Both quarterbacks can make plays off-script, albeit in different ways. 

Mahomes can run from sideline-to-sideline and throw the ball across the field. He’s thrown no-look passes and is incredibly dangerous outside of the pocket. 

“You keep him in the pocket as much as you can,” coach John Harbaugh said of Mahomes. “You make him throw under pressure as much as you can. You cover the guys as well as you can. Then, you play football. That’s what you try to do. If he throws one up down the middle again, hopefully, we’ll get it this time.”

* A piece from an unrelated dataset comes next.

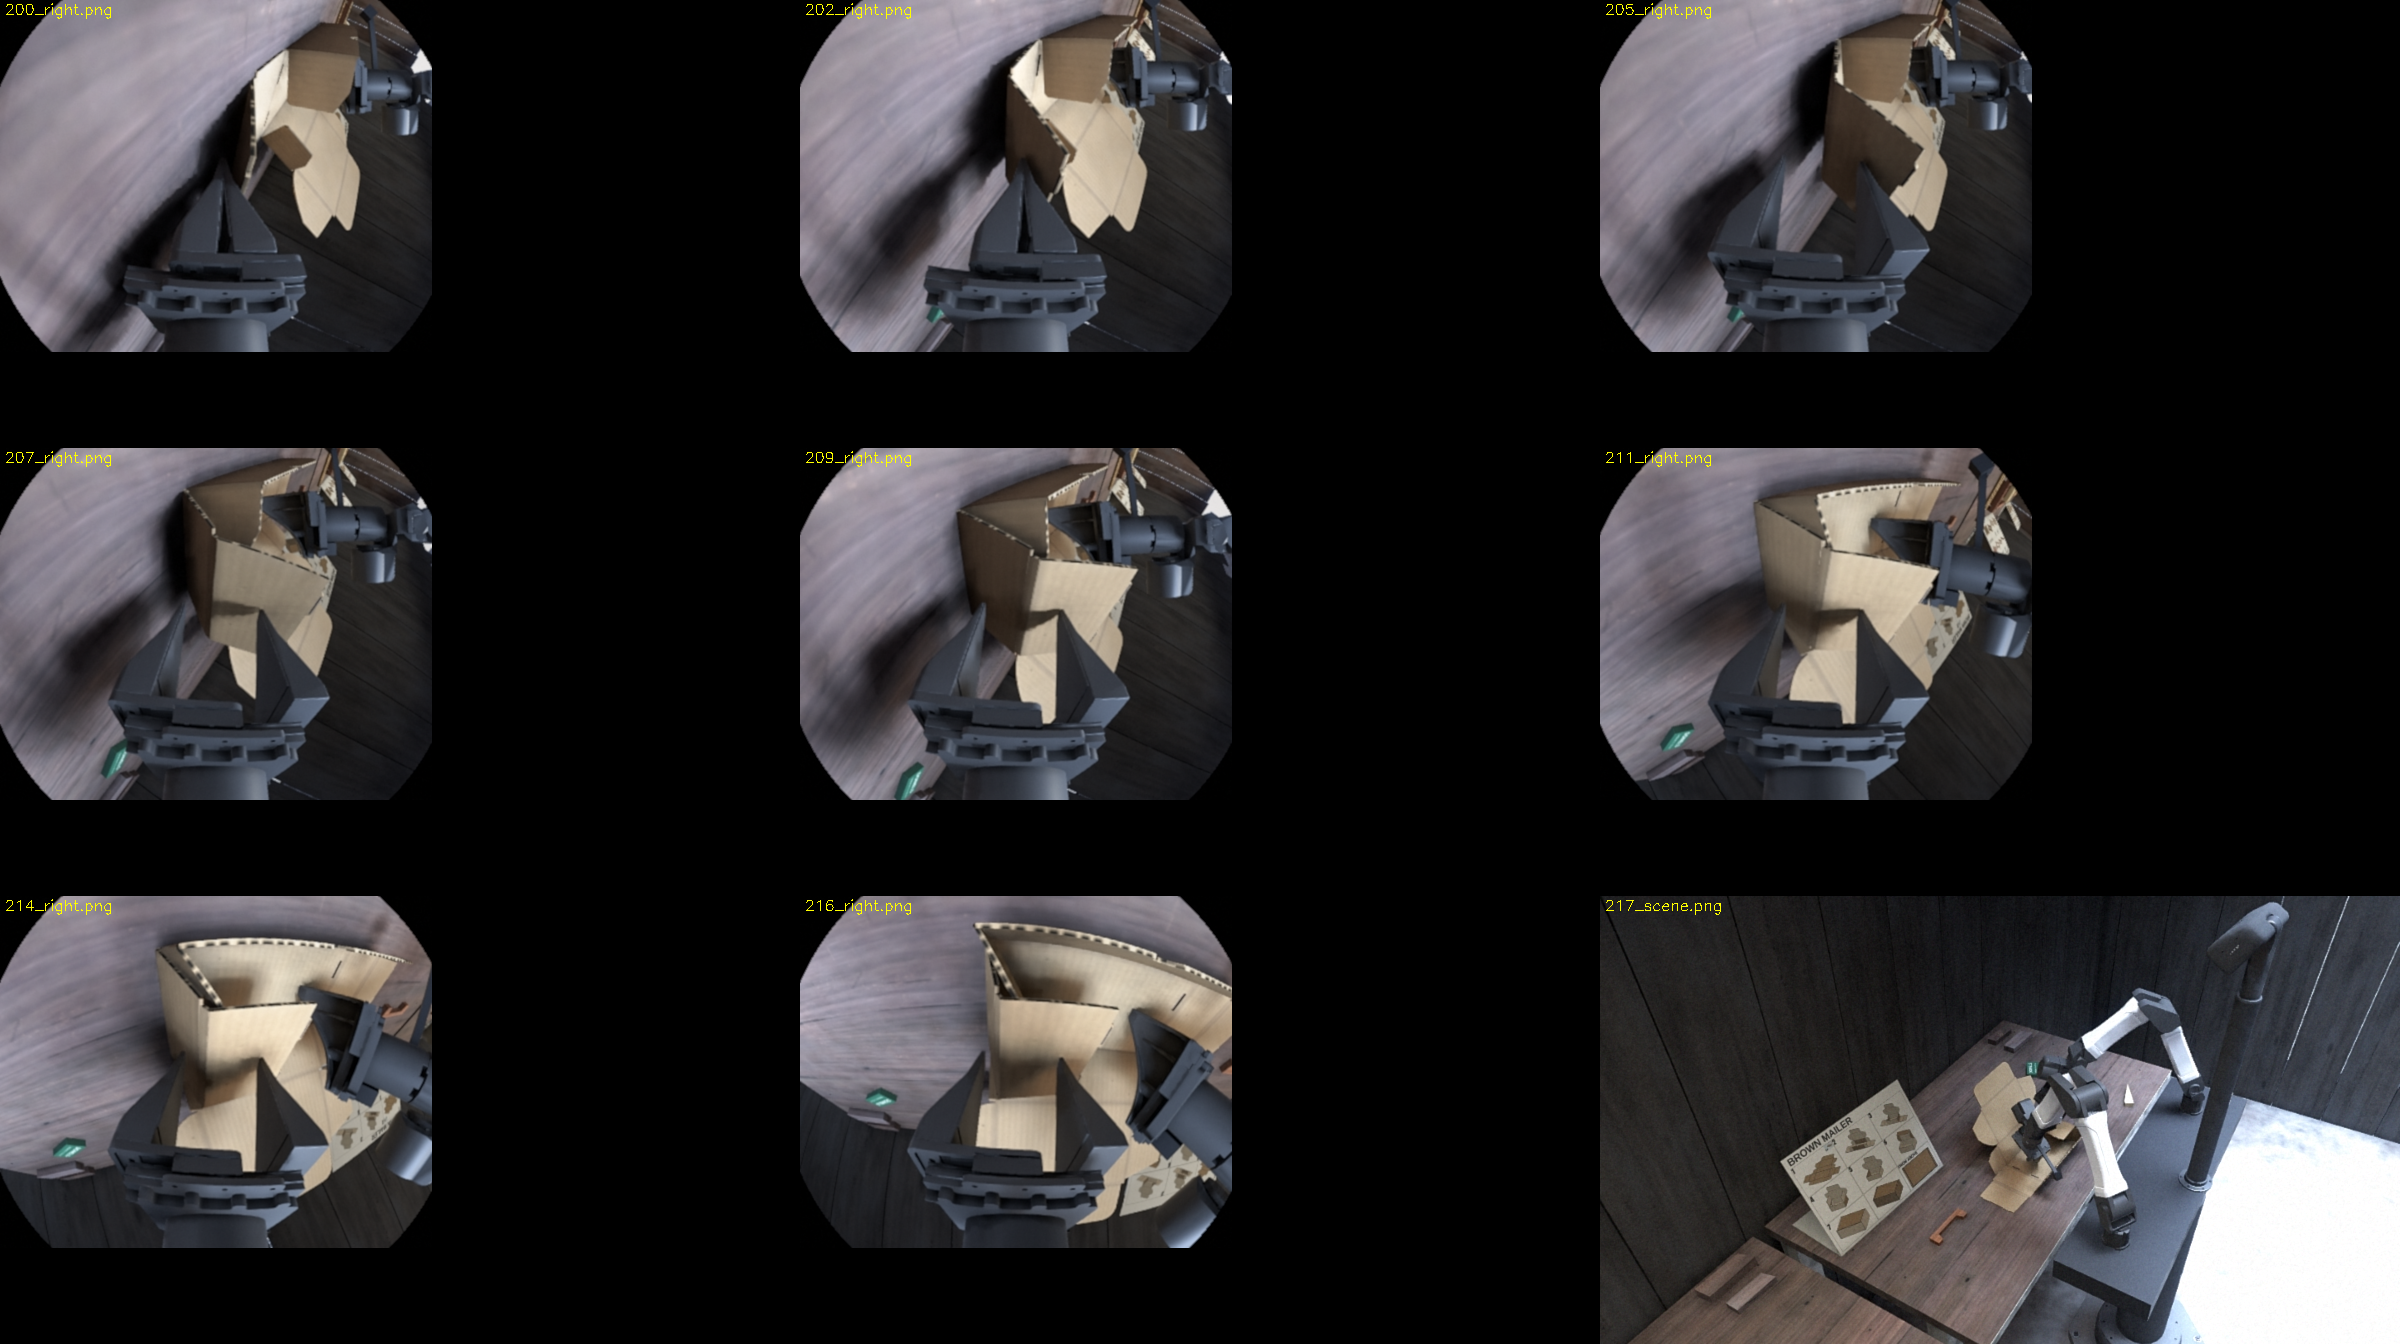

Jackson is just as dangerous outside the pocket, but because he can escape the pocket and forces defenses to commit to his running ability. His speed was a problem for the Cardinals last Sunday, who allowed him to rush for 120 yards. 

“The coordinators and the quarterbacks coaches, they’ve opened the gates for him,” Chiefs coach Andy Reid said on Jackson. “They’re doing a million different things, and he’s doing it well, and it looks like he’s loving doing it.”

Both quarterbacks have made a living by playing off-script and unexpected, whether or not their playing styles are similar. 

It’s why both teams will spend this Sunday trying to get the ball back in their own quarterback’s hands.

“I think he can continue doing what he’s been doing,” Earl Thomas said. “He’s been very consistent. He’s basically like the big energy ball we need. Whatever he’s doing, if he’s running the ball, if he’s passing, he’s making it happen for us. Us on defense, we just try to keep getting him the ball.”